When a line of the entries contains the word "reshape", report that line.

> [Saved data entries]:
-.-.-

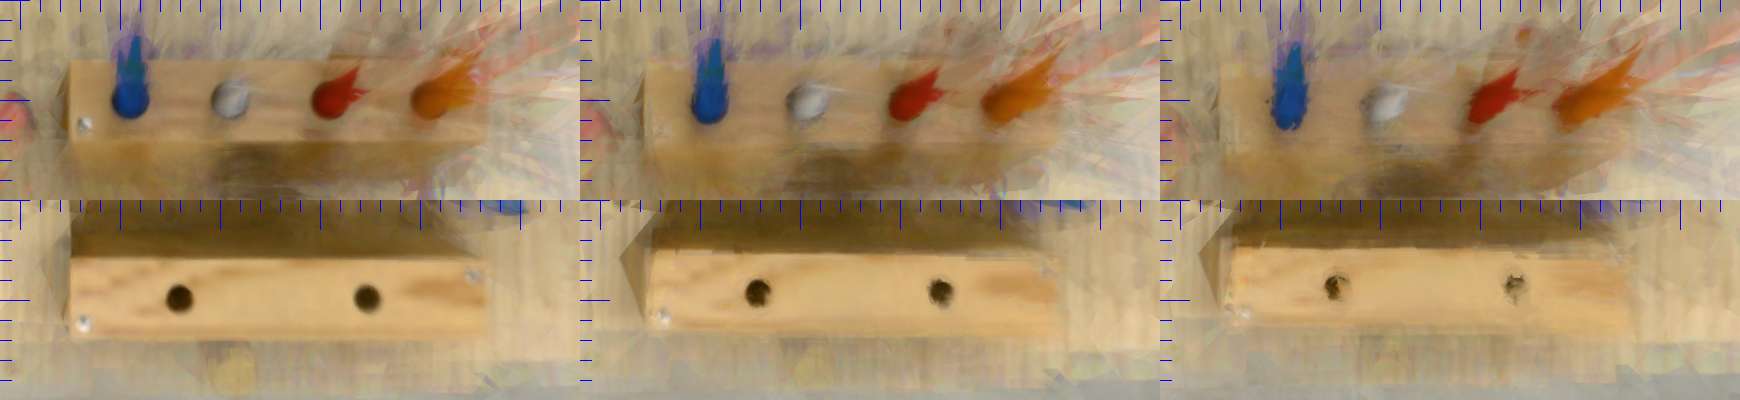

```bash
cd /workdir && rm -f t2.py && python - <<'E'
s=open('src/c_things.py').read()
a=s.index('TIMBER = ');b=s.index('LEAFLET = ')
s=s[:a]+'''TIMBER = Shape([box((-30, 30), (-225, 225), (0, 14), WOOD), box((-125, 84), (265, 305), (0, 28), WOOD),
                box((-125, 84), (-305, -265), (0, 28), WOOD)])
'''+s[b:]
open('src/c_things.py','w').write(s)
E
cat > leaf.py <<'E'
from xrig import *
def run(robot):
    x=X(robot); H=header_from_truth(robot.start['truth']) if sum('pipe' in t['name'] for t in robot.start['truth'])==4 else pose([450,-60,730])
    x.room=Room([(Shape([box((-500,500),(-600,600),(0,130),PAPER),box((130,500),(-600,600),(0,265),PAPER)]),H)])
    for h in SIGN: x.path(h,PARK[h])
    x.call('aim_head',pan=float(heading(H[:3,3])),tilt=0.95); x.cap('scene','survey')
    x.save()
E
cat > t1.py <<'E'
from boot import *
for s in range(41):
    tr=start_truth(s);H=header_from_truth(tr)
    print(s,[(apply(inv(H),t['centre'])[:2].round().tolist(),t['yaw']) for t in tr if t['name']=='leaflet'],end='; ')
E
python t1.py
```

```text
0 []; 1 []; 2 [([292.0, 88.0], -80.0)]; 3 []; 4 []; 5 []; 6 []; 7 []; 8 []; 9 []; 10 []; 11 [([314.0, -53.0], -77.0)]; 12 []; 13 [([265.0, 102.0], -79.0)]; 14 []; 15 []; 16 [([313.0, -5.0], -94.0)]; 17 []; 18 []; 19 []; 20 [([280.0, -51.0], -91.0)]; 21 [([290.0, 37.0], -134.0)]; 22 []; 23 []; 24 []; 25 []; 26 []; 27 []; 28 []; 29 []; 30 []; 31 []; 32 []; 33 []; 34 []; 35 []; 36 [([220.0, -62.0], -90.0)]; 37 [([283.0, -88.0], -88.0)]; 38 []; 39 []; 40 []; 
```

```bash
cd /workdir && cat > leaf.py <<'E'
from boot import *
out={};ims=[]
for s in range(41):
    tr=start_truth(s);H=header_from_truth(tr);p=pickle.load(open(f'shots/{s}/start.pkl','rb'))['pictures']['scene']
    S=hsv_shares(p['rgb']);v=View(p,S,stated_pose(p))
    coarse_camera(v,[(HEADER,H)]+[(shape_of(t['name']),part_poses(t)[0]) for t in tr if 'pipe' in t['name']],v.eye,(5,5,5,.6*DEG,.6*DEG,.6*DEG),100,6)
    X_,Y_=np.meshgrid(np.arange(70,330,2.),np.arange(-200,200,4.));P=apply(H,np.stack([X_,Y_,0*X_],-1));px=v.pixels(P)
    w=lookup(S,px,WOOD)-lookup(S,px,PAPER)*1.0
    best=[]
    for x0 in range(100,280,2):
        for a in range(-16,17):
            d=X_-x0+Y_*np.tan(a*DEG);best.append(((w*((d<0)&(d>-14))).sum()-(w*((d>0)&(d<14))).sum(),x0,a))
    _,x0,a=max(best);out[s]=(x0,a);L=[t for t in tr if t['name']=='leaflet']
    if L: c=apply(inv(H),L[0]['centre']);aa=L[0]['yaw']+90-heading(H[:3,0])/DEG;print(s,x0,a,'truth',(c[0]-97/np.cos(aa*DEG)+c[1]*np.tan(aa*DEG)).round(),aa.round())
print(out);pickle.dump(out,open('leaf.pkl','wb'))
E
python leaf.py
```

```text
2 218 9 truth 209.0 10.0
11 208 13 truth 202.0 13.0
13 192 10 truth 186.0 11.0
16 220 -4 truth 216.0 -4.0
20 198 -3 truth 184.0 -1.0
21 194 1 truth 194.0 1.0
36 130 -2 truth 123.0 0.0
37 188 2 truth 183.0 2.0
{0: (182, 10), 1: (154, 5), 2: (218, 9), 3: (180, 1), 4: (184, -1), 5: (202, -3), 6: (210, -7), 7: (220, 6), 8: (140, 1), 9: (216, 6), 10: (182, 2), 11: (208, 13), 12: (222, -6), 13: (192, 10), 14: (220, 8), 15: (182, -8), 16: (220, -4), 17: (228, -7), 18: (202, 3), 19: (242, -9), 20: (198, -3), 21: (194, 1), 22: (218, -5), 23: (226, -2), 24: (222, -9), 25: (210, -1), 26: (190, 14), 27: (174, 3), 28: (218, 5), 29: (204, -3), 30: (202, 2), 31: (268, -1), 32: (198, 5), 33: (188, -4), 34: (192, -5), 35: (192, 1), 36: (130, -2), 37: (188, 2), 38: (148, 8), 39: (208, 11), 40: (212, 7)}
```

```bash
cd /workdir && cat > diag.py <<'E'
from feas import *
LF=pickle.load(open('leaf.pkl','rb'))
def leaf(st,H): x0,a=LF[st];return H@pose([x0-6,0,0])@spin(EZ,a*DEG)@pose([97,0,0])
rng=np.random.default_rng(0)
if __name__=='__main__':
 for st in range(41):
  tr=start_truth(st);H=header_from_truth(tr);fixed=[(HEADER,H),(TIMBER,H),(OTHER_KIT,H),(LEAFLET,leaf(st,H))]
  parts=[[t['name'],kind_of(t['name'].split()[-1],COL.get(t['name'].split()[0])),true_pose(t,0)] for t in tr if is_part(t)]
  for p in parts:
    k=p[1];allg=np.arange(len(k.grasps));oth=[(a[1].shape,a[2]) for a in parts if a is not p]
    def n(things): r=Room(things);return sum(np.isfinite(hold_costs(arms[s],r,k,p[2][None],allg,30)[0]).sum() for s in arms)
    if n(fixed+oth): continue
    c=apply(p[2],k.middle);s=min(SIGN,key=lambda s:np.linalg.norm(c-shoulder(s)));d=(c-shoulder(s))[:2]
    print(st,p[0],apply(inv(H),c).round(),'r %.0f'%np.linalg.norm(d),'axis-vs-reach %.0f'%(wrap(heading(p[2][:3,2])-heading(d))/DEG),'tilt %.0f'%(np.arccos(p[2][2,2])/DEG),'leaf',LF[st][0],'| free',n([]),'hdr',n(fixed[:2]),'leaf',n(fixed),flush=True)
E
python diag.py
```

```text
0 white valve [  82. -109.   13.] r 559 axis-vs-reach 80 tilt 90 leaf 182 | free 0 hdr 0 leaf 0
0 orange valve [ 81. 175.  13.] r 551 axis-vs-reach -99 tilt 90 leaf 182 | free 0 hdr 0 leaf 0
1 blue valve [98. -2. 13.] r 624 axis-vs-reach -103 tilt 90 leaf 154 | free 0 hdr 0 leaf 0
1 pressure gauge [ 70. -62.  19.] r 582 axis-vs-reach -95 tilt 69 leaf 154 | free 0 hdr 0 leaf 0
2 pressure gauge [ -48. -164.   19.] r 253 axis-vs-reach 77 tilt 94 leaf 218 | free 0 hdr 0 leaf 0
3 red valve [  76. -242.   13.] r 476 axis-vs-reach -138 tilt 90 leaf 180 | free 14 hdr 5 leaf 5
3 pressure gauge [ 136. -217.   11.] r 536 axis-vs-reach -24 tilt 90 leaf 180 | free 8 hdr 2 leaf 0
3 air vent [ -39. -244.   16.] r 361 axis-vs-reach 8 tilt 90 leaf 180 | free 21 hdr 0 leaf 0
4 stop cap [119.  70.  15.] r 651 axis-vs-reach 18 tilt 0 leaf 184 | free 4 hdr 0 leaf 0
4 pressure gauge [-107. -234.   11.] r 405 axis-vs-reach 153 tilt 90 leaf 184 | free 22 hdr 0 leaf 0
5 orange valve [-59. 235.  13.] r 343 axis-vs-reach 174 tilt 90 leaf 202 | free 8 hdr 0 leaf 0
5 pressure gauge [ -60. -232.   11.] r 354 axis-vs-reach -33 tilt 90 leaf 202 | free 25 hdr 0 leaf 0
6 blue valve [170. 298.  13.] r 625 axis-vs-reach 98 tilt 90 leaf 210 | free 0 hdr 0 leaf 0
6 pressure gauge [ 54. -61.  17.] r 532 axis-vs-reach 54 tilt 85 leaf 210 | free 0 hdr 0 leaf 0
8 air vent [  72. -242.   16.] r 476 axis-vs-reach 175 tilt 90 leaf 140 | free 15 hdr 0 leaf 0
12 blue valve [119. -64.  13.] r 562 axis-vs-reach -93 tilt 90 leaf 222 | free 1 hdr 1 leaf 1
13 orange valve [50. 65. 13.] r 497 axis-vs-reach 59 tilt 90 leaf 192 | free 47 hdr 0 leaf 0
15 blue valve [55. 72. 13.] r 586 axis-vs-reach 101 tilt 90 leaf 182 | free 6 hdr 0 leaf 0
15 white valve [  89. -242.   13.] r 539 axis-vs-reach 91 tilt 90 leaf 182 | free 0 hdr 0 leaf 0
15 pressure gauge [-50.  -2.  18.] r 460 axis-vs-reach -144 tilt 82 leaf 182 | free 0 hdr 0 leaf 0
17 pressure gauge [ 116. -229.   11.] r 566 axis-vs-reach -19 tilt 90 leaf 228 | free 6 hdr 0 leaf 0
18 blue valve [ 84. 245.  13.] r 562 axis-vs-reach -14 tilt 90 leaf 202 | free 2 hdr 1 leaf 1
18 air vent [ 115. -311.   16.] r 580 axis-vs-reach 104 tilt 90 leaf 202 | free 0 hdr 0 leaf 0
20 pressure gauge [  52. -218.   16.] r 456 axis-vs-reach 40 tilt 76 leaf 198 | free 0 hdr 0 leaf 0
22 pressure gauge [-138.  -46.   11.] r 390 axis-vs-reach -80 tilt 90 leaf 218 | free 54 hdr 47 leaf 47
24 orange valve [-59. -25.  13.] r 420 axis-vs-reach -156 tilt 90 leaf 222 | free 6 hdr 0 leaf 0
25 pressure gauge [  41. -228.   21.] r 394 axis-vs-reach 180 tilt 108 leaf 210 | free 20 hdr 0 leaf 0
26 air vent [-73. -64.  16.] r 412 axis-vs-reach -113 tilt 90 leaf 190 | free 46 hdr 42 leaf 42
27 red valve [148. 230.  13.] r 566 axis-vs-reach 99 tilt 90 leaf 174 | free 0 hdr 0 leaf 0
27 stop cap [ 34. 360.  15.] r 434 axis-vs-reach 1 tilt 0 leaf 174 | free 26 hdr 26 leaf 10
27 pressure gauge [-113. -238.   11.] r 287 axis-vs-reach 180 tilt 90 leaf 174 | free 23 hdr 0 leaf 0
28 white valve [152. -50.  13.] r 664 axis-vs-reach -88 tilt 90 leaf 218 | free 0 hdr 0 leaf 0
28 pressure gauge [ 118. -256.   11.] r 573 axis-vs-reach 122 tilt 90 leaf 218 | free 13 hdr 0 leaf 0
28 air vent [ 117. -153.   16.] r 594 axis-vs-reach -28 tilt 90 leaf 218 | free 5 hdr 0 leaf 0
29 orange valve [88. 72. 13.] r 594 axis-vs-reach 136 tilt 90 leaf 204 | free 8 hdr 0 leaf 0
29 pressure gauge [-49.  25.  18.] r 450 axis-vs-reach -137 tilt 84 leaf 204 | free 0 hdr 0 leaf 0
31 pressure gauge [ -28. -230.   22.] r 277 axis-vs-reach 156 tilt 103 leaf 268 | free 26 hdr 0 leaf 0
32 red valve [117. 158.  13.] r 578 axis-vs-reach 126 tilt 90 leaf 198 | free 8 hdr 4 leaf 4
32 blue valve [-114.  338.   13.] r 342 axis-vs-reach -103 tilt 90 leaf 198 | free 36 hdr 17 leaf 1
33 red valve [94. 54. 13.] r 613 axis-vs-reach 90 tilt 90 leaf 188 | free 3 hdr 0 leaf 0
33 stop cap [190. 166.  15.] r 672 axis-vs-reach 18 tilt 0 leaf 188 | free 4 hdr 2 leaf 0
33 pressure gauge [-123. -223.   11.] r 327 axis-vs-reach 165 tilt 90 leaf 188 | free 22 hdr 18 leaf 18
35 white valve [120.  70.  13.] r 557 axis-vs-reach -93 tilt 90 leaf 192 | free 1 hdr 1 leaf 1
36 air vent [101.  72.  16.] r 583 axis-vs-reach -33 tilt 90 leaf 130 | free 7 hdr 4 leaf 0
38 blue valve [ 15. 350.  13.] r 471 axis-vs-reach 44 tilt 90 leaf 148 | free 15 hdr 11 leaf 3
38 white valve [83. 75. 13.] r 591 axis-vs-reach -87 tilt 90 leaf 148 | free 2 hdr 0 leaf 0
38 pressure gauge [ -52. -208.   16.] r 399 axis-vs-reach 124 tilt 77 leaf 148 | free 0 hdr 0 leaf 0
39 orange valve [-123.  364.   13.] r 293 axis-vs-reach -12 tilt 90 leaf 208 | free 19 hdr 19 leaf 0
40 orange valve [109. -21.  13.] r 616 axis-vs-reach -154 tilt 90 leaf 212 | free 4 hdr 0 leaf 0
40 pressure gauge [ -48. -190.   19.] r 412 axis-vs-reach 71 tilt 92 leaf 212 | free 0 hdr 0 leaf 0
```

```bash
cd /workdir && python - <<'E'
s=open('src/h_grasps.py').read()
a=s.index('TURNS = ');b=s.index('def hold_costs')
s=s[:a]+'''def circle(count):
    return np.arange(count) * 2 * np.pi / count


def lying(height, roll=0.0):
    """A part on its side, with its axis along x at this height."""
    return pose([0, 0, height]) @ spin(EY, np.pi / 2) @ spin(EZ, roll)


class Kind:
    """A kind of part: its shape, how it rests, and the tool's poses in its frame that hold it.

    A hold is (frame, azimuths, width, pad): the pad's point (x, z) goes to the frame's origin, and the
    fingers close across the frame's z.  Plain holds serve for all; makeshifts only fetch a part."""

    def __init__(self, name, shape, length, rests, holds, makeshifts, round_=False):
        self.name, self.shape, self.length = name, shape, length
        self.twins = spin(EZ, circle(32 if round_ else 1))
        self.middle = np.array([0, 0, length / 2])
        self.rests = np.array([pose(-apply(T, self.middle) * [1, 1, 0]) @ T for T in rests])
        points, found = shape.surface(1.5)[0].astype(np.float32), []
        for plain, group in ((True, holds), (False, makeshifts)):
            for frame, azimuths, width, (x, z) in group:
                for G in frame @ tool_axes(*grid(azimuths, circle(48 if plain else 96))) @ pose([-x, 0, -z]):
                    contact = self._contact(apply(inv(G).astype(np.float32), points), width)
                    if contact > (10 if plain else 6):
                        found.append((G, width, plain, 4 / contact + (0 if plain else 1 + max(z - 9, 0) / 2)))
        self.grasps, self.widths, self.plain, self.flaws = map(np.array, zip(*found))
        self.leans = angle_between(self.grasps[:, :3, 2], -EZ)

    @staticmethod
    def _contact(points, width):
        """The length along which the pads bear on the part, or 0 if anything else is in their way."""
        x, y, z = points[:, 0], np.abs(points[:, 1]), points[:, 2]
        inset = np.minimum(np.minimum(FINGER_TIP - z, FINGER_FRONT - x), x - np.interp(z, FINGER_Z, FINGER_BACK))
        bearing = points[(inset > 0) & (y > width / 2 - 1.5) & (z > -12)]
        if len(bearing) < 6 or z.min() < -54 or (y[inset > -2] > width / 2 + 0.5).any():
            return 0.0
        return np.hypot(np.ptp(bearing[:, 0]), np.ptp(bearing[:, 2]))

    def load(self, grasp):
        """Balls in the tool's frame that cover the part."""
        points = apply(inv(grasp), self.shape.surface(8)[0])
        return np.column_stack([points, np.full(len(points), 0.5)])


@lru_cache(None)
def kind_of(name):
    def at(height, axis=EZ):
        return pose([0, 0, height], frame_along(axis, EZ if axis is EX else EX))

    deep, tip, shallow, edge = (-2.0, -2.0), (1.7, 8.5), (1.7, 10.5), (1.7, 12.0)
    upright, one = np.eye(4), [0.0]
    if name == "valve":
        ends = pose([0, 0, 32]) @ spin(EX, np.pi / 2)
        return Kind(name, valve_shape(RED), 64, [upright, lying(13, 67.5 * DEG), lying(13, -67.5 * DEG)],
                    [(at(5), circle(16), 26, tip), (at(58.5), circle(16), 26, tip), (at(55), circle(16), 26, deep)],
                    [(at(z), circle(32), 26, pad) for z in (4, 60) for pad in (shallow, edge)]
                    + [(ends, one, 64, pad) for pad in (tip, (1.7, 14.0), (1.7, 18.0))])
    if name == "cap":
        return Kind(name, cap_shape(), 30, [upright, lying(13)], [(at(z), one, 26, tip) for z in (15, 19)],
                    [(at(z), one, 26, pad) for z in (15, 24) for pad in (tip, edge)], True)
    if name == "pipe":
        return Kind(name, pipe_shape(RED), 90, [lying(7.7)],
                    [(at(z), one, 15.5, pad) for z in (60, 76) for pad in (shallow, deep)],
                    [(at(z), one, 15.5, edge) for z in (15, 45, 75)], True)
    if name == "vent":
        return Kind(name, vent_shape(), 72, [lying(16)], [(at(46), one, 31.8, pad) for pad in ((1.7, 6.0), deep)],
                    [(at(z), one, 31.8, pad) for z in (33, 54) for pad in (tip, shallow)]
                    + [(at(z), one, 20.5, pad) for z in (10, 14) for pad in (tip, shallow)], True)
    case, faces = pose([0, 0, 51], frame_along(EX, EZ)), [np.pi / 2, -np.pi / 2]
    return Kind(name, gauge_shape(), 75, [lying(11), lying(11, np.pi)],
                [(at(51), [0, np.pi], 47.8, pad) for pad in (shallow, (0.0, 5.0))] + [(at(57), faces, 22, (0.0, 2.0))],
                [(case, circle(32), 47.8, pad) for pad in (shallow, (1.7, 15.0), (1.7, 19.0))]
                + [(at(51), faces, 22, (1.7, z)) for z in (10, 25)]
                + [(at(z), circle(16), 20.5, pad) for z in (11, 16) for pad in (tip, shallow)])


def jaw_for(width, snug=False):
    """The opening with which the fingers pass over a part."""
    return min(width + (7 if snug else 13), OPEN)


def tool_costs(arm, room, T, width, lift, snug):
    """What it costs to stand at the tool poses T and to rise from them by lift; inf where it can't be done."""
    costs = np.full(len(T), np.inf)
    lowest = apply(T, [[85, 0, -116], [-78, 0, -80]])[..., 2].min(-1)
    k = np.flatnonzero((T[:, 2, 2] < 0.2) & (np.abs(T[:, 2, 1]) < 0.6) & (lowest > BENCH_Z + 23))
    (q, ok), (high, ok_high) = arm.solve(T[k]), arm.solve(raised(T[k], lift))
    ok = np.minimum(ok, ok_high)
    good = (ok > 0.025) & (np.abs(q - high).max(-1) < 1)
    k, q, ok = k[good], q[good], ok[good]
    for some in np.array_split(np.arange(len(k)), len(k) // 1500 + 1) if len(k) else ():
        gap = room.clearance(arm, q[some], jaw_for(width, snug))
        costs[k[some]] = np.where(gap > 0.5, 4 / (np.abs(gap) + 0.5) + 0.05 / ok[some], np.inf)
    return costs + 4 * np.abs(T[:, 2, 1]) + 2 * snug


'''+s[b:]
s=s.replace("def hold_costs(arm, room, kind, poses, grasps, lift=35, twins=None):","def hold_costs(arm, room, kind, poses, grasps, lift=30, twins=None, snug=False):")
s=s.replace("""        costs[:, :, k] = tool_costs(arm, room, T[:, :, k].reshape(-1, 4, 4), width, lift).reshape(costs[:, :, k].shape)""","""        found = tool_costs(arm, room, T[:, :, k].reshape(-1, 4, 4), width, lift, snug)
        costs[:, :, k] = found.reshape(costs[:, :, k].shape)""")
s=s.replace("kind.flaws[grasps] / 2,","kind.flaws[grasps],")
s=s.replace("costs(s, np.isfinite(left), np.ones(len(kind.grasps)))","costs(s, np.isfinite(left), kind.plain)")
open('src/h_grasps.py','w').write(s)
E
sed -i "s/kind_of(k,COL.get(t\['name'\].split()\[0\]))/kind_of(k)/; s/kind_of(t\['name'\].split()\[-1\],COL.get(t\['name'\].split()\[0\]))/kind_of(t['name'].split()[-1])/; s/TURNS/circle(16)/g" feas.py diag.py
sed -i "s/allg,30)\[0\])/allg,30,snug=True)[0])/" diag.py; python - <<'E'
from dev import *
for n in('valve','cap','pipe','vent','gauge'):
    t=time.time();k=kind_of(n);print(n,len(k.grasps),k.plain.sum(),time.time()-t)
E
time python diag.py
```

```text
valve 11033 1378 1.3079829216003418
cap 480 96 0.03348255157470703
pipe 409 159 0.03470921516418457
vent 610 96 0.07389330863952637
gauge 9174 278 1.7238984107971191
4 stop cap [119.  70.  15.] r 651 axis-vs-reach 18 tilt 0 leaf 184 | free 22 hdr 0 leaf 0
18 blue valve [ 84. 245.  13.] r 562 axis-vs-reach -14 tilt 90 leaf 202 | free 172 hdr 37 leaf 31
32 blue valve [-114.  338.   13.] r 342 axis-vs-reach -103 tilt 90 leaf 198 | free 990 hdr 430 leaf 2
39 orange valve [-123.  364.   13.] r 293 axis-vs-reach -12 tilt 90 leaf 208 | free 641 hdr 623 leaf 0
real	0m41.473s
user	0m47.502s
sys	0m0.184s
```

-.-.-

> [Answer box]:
s=s.replace("""        costs[:, :, k] = tool_costs(arm, room, T[:, :, k].reshape(-1, 4, 4), width, lift).reshape(costs[:, :, k].shape)""","""        found = tool_costs(arm, room, T[:, :, k].reshape(-1, 4, 4), width, lift, snug)
        costs[:, :, k] = found.reshape(costs[:, :, k].shape)""")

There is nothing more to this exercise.